When I woke up later, I did not initially remember the dream. It was a normal morning, and I heard Moira rustling in her bedroom down the hall. It was early, grey in my room, and quiet outside. I lay in bed, willing my four year old to settle in for a little more sleep but knowing all the while that it was doubtful. As I gazed at the ceiling, foggy brained in the first moments of the day, slowly the dream came back to my mind. I am grateful it came back as a memory, instead of following me all the way in to my initial thoughts of the day, as though it had really happened. Everyone has experienced something in their subconscious that they awoke with, believing it to be true, and needing time to realize it wasn’t. That isn’t what happened. There was no moment following daybreak in which I had to realize that Beckett was in fact dead. Instead, the dream crept back to me. Imagining the devastation of believing he was living and then rediscovering his death in waking life seems unbearable, and I am glad that isn’t what happened. This time at least.

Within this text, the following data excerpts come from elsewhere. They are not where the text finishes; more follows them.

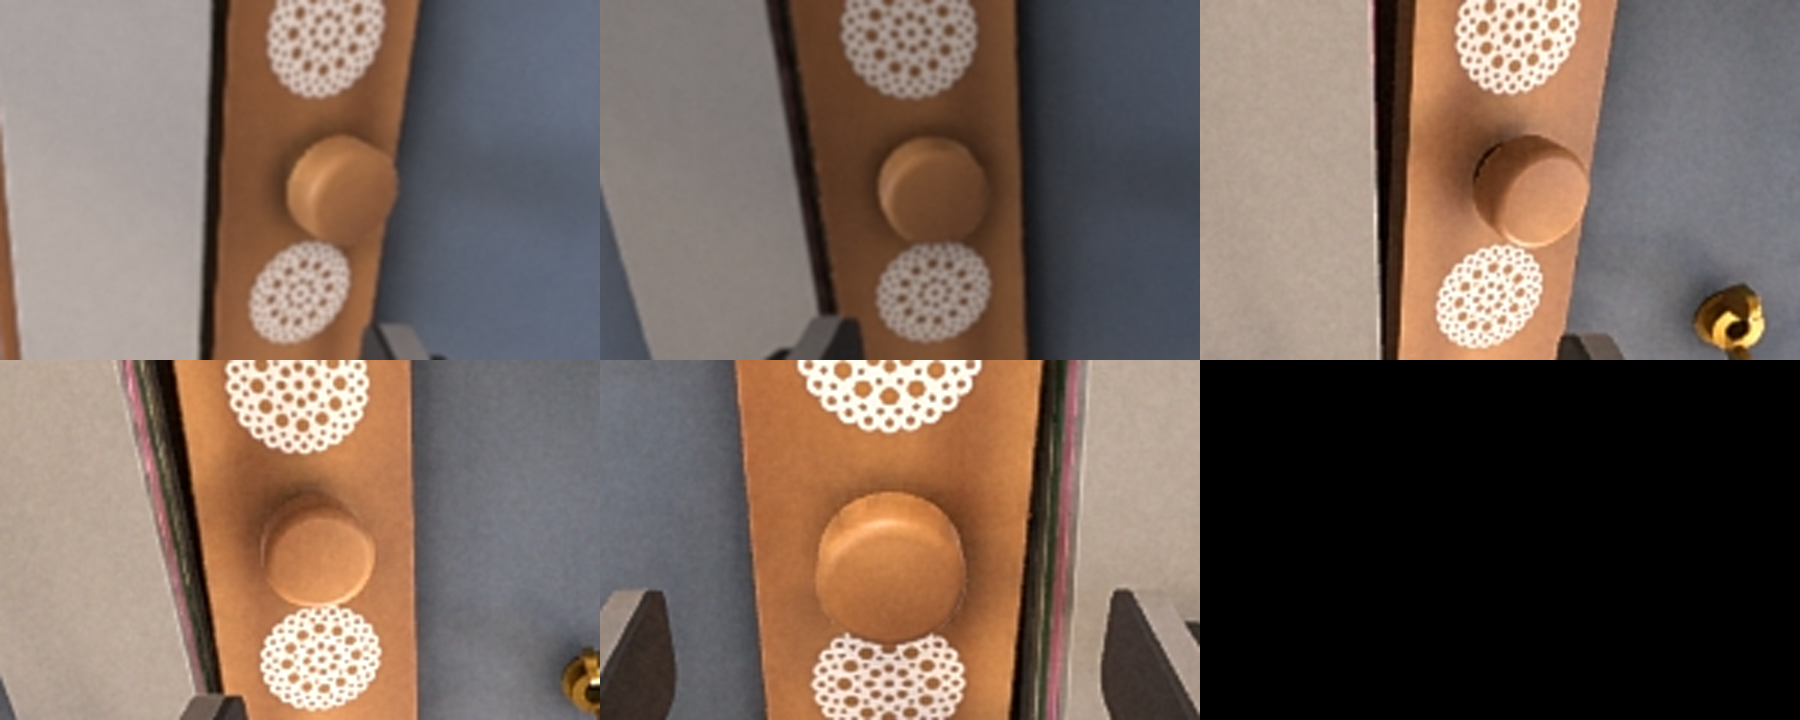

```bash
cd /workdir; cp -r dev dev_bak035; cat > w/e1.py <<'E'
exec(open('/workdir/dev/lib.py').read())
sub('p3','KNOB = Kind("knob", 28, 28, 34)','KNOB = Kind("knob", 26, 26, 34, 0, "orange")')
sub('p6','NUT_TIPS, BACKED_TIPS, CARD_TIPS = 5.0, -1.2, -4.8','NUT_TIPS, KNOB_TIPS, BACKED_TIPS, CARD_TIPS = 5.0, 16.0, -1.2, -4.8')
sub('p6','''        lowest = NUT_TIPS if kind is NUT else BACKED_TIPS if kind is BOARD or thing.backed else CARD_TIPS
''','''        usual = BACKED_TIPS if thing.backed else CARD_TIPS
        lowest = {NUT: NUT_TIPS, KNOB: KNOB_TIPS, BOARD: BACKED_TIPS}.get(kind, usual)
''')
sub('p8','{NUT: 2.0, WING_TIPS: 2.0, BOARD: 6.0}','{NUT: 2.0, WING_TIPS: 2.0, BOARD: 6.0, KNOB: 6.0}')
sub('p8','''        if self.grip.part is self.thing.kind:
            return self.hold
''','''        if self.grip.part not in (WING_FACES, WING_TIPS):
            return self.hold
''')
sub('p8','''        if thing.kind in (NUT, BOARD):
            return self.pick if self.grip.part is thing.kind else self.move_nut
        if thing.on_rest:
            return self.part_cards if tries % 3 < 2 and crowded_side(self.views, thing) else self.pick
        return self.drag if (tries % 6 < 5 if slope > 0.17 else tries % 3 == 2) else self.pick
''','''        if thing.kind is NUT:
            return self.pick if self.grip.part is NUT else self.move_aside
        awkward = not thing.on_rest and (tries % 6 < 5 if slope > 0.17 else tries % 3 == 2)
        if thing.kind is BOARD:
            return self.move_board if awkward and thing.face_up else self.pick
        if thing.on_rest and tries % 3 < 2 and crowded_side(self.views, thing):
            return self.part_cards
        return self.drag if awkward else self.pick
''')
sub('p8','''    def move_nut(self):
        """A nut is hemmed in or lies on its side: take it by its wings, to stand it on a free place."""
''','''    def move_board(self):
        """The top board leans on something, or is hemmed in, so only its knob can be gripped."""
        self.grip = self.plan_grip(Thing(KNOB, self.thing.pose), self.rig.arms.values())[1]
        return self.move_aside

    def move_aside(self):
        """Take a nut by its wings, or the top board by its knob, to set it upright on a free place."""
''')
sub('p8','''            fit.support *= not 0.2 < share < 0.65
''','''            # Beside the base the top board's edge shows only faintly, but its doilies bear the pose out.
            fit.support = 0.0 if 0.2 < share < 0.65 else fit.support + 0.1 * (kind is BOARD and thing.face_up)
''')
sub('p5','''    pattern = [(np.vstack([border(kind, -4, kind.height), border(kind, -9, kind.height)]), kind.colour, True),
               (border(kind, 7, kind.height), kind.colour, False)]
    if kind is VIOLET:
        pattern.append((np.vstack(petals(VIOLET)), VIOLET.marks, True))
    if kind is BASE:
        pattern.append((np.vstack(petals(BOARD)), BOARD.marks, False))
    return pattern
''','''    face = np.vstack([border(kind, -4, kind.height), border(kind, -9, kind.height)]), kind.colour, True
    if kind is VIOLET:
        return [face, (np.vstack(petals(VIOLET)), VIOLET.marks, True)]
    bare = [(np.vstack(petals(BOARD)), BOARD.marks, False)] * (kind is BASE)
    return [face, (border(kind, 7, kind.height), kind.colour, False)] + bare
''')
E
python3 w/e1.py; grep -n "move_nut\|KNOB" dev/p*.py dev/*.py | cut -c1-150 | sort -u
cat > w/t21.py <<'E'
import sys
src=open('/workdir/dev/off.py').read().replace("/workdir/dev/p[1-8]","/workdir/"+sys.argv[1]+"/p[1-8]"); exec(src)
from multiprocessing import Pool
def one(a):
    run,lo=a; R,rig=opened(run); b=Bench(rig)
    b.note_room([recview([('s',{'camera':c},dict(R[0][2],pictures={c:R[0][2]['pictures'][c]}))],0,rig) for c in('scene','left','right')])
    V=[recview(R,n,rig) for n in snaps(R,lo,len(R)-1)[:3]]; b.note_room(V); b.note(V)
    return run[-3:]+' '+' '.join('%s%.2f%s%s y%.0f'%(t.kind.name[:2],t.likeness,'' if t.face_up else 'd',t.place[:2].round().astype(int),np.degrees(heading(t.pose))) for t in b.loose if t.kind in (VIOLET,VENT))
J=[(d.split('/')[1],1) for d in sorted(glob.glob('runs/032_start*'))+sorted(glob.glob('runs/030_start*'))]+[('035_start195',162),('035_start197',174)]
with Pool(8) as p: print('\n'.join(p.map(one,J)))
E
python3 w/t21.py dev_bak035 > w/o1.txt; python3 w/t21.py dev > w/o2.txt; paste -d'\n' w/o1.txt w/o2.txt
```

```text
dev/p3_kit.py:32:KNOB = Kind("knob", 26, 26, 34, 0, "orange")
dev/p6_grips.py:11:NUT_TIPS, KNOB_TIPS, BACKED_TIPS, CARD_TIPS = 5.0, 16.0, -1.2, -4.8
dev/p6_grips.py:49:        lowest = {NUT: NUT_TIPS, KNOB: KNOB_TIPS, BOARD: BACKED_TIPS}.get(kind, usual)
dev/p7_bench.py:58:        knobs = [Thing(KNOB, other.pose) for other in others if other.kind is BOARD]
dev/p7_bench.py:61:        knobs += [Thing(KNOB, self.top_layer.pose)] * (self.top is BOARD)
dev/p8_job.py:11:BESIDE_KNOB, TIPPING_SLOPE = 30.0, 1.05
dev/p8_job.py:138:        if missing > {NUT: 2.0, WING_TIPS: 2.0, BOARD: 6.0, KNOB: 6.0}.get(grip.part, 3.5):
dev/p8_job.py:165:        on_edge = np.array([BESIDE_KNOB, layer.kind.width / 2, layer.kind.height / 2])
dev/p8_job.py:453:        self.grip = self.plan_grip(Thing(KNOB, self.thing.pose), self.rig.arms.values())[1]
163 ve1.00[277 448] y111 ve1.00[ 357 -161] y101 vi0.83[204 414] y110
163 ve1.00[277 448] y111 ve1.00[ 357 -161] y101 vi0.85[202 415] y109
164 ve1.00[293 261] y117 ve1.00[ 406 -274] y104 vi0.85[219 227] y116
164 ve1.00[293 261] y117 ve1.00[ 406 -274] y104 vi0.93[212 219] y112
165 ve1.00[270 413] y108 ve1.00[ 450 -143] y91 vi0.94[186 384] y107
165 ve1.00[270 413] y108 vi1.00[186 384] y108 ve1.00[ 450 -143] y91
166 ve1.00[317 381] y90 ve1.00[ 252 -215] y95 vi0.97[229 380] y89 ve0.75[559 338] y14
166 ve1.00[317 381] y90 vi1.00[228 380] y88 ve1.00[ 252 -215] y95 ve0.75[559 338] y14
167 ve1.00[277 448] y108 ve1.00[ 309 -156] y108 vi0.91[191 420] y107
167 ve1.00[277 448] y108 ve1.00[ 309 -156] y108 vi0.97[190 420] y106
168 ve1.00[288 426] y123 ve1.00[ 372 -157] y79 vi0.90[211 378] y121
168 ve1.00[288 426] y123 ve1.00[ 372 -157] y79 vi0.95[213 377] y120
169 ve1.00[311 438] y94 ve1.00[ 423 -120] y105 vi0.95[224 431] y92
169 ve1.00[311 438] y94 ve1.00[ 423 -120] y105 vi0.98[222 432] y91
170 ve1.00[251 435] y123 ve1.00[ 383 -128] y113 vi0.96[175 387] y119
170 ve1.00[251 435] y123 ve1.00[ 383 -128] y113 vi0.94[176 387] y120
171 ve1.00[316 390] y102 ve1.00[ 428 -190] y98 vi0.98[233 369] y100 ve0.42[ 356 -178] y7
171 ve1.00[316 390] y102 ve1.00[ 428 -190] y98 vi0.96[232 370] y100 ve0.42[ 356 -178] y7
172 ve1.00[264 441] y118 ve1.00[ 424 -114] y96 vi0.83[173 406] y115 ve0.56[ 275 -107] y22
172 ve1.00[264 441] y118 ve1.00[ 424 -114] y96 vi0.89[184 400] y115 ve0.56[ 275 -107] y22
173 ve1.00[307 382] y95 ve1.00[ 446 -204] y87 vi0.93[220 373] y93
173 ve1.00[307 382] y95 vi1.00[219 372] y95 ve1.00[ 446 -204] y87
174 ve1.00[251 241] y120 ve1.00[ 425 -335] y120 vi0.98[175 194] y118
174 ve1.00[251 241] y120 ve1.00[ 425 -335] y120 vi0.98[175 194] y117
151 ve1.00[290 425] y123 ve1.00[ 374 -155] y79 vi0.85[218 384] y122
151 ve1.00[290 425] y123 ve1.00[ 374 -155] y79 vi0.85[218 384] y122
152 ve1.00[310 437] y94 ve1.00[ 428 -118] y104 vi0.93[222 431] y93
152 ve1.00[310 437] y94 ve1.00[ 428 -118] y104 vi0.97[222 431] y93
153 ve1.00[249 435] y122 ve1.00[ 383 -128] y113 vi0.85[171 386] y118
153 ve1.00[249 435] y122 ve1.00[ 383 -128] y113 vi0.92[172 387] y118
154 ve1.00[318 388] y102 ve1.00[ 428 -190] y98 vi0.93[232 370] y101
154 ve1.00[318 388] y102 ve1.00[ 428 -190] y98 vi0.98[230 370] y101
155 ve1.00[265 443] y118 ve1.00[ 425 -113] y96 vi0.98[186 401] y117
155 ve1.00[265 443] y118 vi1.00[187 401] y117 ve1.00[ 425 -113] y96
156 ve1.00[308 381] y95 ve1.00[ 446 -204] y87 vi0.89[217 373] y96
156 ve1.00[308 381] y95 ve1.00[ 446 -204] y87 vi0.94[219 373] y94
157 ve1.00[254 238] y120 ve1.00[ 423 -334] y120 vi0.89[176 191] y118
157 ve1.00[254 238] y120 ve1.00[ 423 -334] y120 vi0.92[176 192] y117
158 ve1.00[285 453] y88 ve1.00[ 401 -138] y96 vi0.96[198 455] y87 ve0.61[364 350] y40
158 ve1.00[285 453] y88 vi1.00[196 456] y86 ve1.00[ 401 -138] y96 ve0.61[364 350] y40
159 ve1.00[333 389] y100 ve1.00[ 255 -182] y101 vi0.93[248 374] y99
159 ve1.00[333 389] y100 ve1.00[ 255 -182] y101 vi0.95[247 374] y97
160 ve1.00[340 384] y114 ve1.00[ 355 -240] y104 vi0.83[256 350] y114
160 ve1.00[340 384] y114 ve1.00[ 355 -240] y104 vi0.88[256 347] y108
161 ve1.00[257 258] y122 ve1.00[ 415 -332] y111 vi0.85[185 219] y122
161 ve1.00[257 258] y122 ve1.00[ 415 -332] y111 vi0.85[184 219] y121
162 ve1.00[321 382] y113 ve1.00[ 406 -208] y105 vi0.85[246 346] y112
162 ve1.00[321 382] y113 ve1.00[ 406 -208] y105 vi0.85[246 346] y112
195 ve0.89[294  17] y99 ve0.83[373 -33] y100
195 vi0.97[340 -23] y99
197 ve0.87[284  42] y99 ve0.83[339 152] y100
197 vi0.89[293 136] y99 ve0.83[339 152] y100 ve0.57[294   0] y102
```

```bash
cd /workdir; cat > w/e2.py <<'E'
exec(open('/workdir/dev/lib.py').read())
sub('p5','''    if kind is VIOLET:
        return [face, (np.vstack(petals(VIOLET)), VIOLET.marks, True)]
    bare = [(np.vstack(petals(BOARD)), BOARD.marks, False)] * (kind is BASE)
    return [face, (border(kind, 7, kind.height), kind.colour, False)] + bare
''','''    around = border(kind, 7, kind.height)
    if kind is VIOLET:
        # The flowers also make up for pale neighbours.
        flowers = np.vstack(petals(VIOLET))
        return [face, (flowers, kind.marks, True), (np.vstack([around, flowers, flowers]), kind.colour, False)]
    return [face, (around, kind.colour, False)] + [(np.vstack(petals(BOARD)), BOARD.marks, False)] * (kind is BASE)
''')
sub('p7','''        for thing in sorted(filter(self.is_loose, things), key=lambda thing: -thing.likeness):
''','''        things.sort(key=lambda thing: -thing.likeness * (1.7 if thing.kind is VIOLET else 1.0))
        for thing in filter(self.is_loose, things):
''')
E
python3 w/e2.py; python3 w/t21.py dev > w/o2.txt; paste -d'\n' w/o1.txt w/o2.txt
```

But remember I did, and so I let the dream wash over me. The experience of looking upon my living son again, of holding him in my arms. What stood out the most was my proclamation over and over again throughout it. A miracle! Beckett having beat the odds again and rose above the probable. That was what left me feeling the most empty. Beckett is beyond the aid of anything now, including miracles. His physical body lays at the bottom of the sea in tiny fragments. No miracle can give him back to me.
The dream hovered on the horizon all day. Filling my mind and my senses. Mostly a cloud through which light occasionally shined. The ache of grief is persistent, but now and again something rubs it a little rawer. Something like feeling your child against your skin and then in the same day remembering that they left you long ago. But as usual, there was a lesson to be learned from the experience.
The lesson is two fold. First, that my subconscious life is a different one entirely, and there are no rules in it. While I am there, I can fly with wings like a bird. I can quake in fear of boundless monstrosities. I can see places I’ve never seen and I can be someone I’ve never been. And there, I can be with Beckett. With him comes the second lesson. That my dream experience of Beckett mirrors part of my waking experience with him in that the pain, the rawness, is worth it. As the days have grown in to months and my time with Beckett becomes distant, I reflect often on the decisions I made that brought him in to the world, and if they were the right ones. I don’t have the answer to that, for him. But I do know for me, experiencing his life was worth my personal pain. That this permanent devastation in exchange for the time I did have and the boy I knew is a trade I would make every single time. And that resolution in my dream life is the same. After, I walked weary and heavy trying to staunch the bleeding I had woken up with. But at the same time, I am so glad to have had the dream. To have spent a little time with my sweet son. It was senseless and strange. Without logic. But we were together. And I was holding on to a miracle.